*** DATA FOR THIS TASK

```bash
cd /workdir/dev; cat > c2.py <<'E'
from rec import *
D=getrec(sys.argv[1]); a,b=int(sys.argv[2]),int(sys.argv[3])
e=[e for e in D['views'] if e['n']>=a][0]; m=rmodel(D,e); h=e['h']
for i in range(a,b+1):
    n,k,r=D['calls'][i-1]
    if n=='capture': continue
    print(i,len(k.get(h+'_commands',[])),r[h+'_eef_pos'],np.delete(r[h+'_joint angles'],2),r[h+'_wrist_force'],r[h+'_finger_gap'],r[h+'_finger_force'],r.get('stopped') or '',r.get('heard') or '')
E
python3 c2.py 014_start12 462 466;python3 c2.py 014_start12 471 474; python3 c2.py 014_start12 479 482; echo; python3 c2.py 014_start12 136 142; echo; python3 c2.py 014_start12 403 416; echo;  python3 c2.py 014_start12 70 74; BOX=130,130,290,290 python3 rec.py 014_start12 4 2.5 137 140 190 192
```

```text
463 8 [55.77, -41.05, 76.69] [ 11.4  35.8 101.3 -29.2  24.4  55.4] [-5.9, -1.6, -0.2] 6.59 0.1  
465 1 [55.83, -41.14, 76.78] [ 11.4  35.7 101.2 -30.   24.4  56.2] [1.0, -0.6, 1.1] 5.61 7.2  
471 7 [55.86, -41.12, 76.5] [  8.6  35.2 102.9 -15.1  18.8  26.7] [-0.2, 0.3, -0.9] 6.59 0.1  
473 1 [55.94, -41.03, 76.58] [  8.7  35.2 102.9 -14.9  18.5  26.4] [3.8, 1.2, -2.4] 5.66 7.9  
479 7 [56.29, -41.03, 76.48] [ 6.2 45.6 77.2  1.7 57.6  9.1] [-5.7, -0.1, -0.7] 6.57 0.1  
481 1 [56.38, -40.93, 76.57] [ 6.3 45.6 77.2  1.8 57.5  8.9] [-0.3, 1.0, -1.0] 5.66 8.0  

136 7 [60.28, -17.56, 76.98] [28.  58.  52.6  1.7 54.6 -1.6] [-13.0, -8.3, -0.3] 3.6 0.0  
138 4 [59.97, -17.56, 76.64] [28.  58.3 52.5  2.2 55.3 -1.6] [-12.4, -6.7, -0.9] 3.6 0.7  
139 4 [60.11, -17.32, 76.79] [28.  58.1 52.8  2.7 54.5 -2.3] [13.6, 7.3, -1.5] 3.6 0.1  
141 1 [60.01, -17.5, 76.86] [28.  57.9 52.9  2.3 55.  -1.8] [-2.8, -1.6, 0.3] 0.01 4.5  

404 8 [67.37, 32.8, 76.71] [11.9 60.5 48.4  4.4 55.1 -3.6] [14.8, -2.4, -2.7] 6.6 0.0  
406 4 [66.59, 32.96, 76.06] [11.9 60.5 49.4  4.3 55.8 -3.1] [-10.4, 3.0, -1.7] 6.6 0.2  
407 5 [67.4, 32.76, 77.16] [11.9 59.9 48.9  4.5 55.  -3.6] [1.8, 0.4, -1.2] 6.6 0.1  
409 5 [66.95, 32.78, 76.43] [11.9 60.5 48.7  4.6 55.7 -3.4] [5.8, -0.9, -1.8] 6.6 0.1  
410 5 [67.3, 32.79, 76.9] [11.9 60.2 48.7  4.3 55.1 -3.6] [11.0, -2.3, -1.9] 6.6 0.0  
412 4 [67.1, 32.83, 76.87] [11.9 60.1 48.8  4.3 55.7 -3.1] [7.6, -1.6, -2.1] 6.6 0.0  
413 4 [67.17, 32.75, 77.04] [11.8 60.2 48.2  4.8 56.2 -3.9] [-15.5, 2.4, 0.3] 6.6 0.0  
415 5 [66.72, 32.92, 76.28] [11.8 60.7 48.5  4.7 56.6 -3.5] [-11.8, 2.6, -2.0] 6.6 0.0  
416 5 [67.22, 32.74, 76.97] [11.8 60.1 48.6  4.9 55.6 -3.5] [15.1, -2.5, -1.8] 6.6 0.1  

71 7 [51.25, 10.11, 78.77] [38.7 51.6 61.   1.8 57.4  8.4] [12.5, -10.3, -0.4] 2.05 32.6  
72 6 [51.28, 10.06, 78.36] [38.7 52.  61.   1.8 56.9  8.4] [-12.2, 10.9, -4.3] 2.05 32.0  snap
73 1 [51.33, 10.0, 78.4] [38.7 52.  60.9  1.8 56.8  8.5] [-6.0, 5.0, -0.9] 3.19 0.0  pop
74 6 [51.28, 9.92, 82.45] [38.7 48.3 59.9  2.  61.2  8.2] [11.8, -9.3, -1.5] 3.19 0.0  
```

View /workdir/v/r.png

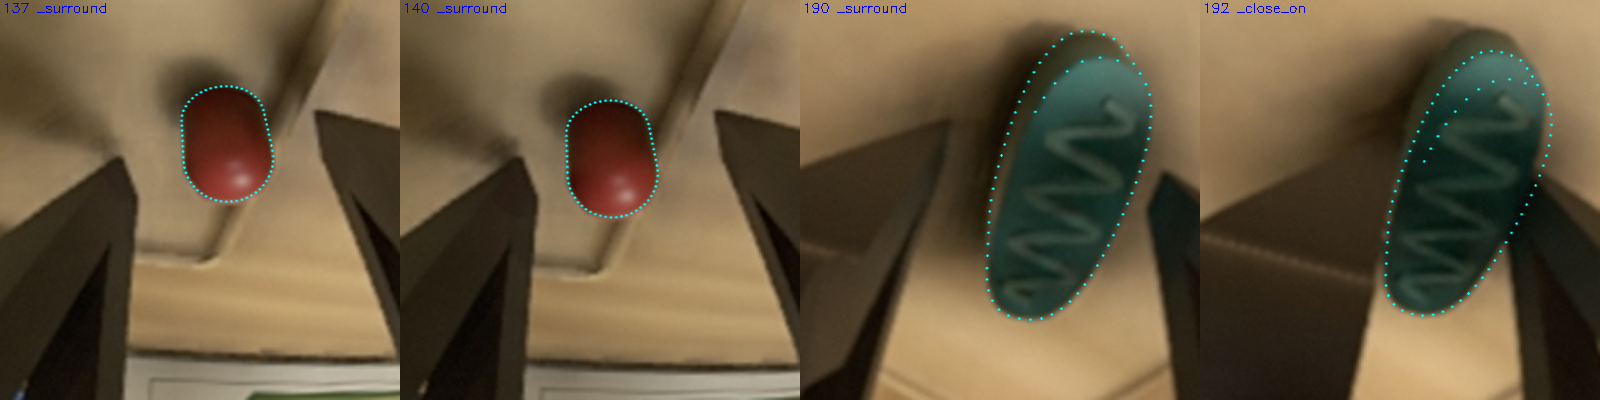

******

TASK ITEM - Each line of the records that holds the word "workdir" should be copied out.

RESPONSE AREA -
cd /workdir/dev; cat > c2.py <<'E'
View /workdir/v/r.png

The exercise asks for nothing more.